Житие Сальвадора полно апокрифов, поэтому достоверность нижеследующего тоже может вызывать сомнения. И тем не менее, вырезав последнюю разгромную рецензию на «Автоплагиатора» и вклеив ее в специальный альбом, Сальвадор пошел на берег Гудзона и сжег этот альбом вместе с дневниками в уличном контейнере для мусора. Дело было летом, на рассвете. Проходившие мимо двое полицейских задержали его, когда он мочился на костер. «Я просто хотел его затушить», — оправдывался он. Сальвадора отвезли в участок и оштрафовали за мелкое хулиганство в пьяном виде и мочеиспускание в публичном месте. История как-то просочилась в манильские газеты, вызвав привычные усмешки у тех, кто его еще помнил.

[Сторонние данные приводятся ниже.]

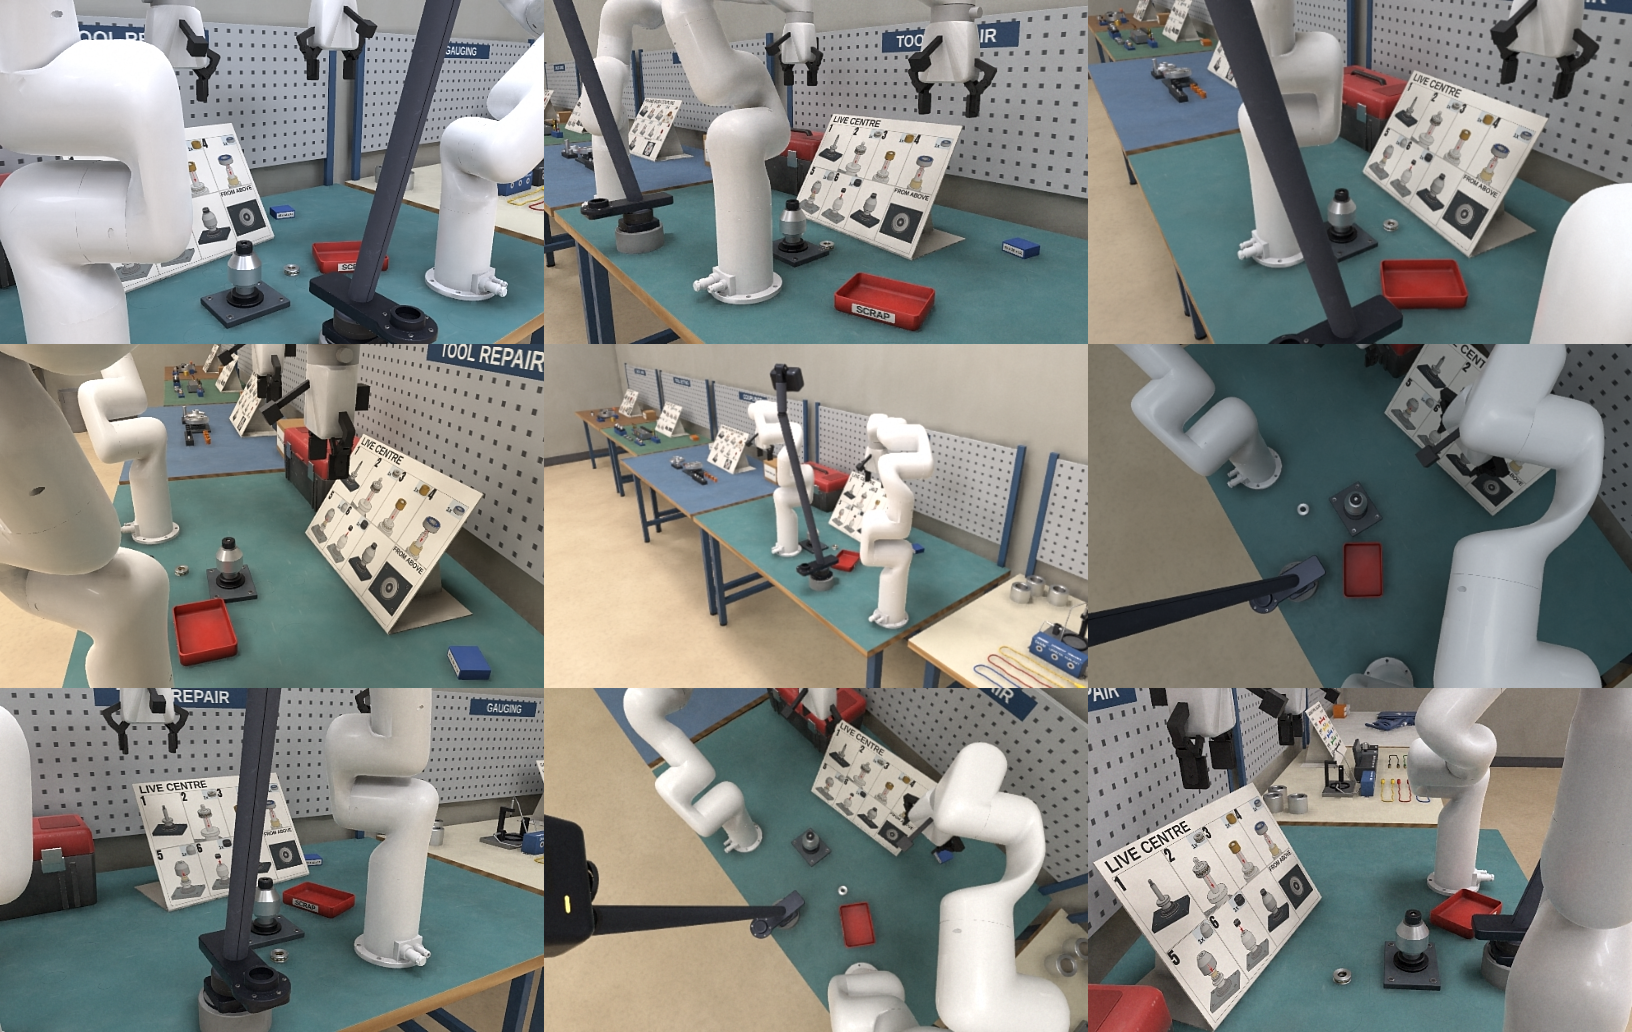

Однако именно через это пламя, говорил мне Сальвадор, он вспомнил, каково это — опьянеть от собственного гнева и найти утешение в разрушении. На следующее утро он принялся за работу с пугающей энергией. Из запертого отделения стола он вынул три ящика черного картона с неоконченной рукописью «Пылающих мостов».
* * *
В конце первой недели февраля Сальвадор впервые за долгие годы прибыл в Манилу на вручение присужденной ему премии за вклад в национальную литературу имени Диндона Чжанко-старшего, или, как ее часто называют, премии ВНАЛИДЧС. По прилете Сальвадор отобедал в ресторане «Аристократ», после чего отправился в комнату отдыха, чтобы переодеться. Оправив ворот официального баронга[40], он отрепетировал речь перед зеркалом. За окном шел сильный дождь, поэтому он вызвал такси. На церемонию в Филиппинский культурный центр пришла старая гвардия, в основном члены и служащие ФОЛИ — Филиппинского общества литературы и искусств. Они благодушно ухмылялись, откинувшись на спинку пластиковых стульев, спокойные и удовлетворенные, как на давно ожидаемых похоронах. (Так сложилось, что премия ВНАЛИДЧС вручается писателям на самом закате карьеры.) Сальвадор резво поднялся на сцену, обменялся рукопожатиями, сфотографировался с заместителем вице-президента ФОЛИ Фурио Альмондо и подошел к кафедре. Он с восхищением посмотрел на врученную ему золотую медаль — кружок из чистого серебра филигранной чеканки. Налил стакан воды. Выпил. И наконец заговорил.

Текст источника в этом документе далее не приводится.